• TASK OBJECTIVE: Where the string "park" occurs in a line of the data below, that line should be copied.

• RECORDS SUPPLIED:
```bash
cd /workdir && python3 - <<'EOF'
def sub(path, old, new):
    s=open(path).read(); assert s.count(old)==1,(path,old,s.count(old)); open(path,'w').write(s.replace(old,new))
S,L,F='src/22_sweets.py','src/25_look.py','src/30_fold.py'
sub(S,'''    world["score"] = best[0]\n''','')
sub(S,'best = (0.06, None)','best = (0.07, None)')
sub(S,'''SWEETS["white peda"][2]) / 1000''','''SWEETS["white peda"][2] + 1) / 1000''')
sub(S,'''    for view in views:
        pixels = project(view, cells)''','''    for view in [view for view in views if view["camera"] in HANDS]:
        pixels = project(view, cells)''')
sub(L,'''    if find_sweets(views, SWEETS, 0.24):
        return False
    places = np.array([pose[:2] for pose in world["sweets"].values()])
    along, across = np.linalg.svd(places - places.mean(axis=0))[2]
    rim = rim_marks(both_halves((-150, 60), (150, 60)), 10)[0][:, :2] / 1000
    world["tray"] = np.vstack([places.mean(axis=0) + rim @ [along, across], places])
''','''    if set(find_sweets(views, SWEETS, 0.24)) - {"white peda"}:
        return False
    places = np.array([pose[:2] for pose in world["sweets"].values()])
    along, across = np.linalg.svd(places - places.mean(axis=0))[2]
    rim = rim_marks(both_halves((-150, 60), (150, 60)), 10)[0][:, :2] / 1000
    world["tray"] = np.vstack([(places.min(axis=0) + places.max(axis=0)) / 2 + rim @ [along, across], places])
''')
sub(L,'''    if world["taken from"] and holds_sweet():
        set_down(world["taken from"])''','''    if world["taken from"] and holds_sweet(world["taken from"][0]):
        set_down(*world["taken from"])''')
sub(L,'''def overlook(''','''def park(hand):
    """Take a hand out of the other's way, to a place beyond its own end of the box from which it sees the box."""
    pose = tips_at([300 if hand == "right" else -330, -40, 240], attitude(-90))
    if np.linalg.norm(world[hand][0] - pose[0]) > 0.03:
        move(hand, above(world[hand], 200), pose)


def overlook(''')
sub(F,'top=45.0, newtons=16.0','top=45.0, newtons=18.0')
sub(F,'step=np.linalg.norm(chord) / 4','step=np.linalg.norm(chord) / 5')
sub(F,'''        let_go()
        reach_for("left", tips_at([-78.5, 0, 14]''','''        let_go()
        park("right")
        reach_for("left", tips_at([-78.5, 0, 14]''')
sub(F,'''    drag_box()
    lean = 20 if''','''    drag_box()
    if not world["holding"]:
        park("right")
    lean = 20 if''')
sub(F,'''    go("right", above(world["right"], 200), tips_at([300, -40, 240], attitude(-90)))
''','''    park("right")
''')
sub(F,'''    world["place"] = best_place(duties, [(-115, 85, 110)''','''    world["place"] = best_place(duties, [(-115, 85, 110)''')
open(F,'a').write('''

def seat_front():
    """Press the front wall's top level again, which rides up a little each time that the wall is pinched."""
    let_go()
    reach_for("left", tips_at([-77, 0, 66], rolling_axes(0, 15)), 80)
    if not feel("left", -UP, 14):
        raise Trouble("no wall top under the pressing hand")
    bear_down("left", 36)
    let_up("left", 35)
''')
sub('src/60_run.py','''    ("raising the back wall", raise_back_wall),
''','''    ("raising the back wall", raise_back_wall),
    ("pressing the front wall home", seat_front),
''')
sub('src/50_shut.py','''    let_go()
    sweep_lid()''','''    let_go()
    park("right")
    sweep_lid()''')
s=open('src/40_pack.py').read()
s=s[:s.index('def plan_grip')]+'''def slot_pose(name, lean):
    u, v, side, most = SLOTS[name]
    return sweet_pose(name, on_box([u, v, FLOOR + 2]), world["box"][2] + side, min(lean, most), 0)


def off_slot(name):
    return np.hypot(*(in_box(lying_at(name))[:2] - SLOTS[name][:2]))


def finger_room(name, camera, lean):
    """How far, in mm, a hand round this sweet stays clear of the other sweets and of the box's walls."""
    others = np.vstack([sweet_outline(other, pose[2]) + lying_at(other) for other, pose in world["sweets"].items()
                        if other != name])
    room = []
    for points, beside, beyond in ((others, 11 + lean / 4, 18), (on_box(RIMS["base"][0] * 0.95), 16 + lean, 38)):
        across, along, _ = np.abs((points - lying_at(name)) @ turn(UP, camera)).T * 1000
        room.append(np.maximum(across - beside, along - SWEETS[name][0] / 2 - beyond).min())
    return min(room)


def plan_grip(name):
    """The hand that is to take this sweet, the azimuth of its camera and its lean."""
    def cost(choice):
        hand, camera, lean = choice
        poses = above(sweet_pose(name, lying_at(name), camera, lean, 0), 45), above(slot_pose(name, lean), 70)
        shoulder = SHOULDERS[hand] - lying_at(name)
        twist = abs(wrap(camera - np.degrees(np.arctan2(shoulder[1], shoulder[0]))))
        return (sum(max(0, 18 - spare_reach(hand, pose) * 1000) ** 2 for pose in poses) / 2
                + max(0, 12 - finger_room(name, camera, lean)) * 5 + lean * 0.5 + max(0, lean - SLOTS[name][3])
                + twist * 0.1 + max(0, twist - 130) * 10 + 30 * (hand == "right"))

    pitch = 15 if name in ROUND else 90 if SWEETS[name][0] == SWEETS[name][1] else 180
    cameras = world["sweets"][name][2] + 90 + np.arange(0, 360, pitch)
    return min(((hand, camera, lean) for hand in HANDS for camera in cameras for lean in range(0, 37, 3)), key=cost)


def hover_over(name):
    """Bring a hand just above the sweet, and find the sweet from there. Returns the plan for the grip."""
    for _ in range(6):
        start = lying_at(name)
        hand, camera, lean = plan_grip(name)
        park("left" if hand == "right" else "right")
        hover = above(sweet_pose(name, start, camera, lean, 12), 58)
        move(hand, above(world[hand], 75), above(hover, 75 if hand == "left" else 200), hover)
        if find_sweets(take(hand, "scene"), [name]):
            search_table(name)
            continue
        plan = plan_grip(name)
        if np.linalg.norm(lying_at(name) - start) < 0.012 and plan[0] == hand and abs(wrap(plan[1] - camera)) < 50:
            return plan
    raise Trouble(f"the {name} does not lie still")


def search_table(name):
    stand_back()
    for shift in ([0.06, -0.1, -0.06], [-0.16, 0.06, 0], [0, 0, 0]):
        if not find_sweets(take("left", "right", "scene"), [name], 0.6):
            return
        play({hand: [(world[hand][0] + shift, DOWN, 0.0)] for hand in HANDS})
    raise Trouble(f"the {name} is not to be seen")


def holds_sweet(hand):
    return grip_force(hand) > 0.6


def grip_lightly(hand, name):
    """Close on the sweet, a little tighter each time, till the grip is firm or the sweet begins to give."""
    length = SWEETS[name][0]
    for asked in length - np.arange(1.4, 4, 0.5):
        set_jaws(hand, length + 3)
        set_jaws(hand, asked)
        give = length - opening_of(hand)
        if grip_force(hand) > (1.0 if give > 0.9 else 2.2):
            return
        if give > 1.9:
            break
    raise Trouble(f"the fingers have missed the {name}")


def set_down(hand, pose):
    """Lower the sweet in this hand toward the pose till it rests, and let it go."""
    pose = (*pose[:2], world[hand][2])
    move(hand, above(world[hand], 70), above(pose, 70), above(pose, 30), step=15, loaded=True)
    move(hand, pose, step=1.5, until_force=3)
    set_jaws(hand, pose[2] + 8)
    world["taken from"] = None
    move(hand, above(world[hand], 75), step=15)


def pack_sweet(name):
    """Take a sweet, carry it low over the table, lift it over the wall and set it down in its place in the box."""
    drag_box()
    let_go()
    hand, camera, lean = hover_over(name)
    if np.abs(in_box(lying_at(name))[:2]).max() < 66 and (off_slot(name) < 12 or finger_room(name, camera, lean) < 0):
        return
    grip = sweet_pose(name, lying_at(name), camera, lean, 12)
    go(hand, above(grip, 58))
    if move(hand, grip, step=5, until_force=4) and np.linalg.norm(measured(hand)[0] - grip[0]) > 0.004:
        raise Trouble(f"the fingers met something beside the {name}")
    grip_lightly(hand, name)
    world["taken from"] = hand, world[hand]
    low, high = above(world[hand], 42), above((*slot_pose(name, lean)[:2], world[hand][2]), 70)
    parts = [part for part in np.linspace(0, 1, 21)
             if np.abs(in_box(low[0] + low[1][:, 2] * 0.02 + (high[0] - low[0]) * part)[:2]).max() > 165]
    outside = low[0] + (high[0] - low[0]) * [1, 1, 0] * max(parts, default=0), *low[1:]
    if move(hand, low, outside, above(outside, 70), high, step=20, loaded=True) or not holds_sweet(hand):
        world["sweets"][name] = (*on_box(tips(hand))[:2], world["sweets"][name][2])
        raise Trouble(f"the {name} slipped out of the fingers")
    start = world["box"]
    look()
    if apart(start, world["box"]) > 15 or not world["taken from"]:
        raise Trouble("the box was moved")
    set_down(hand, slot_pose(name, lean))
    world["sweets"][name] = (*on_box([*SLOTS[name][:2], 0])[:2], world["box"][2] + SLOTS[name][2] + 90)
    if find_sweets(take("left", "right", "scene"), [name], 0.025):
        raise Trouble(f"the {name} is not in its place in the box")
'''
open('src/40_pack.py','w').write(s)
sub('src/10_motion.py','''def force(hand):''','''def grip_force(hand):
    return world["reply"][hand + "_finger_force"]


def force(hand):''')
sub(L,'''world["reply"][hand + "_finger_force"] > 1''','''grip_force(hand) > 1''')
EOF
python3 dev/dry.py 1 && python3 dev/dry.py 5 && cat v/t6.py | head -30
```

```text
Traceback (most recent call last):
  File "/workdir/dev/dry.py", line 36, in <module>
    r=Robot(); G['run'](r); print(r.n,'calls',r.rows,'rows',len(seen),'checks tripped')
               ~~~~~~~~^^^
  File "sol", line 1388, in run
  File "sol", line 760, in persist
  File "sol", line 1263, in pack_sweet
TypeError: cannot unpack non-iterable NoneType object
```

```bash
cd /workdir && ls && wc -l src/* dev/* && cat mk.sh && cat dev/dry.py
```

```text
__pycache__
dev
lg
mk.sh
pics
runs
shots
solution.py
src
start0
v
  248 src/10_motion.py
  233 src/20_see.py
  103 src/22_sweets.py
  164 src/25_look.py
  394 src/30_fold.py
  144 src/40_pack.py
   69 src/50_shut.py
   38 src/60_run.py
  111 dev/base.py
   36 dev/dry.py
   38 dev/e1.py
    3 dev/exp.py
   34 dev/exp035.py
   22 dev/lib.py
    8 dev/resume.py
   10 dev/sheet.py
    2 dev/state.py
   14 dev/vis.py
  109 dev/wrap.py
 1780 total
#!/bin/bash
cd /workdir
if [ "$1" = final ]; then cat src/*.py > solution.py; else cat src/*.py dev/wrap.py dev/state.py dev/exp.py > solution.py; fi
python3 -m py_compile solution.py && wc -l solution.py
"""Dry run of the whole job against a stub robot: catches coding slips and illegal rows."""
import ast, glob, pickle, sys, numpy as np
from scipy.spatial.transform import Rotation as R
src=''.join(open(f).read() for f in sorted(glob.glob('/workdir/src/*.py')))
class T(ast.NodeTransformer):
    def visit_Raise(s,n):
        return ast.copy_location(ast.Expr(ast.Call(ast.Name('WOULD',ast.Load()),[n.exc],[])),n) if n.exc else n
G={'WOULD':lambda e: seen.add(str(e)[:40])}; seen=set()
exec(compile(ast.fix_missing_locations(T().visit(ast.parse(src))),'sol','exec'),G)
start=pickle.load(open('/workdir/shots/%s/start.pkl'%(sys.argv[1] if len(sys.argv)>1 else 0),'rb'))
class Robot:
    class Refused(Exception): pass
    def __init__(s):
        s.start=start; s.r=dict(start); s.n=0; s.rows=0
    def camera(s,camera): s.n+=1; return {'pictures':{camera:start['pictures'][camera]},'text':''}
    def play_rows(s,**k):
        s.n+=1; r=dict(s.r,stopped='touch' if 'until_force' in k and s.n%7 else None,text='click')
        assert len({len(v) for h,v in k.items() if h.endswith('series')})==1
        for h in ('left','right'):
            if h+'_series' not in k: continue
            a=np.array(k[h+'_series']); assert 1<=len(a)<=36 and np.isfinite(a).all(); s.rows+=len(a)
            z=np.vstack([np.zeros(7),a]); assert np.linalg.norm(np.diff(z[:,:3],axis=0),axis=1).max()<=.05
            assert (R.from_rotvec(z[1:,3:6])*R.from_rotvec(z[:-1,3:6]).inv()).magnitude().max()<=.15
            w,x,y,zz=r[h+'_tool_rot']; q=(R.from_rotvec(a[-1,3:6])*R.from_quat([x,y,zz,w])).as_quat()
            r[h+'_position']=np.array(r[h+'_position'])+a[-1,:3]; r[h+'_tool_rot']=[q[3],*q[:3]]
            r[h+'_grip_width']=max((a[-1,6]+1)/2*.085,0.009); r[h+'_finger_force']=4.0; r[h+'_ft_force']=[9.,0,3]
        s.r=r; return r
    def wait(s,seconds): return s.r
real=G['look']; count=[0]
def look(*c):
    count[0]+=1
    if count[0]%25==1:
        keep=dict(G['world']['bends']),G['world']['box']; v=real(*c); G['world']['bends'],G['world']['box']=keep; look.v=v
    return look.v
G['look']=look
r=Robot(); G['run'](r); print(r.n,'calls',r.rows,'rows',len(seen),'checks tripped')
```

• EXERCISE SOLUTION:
sub(L,'''def overlook(''','''def park(hand):
        park("right")
        park("right")
''','''    park("right")
    park("right")
        park("left" if hand == "right" else "right")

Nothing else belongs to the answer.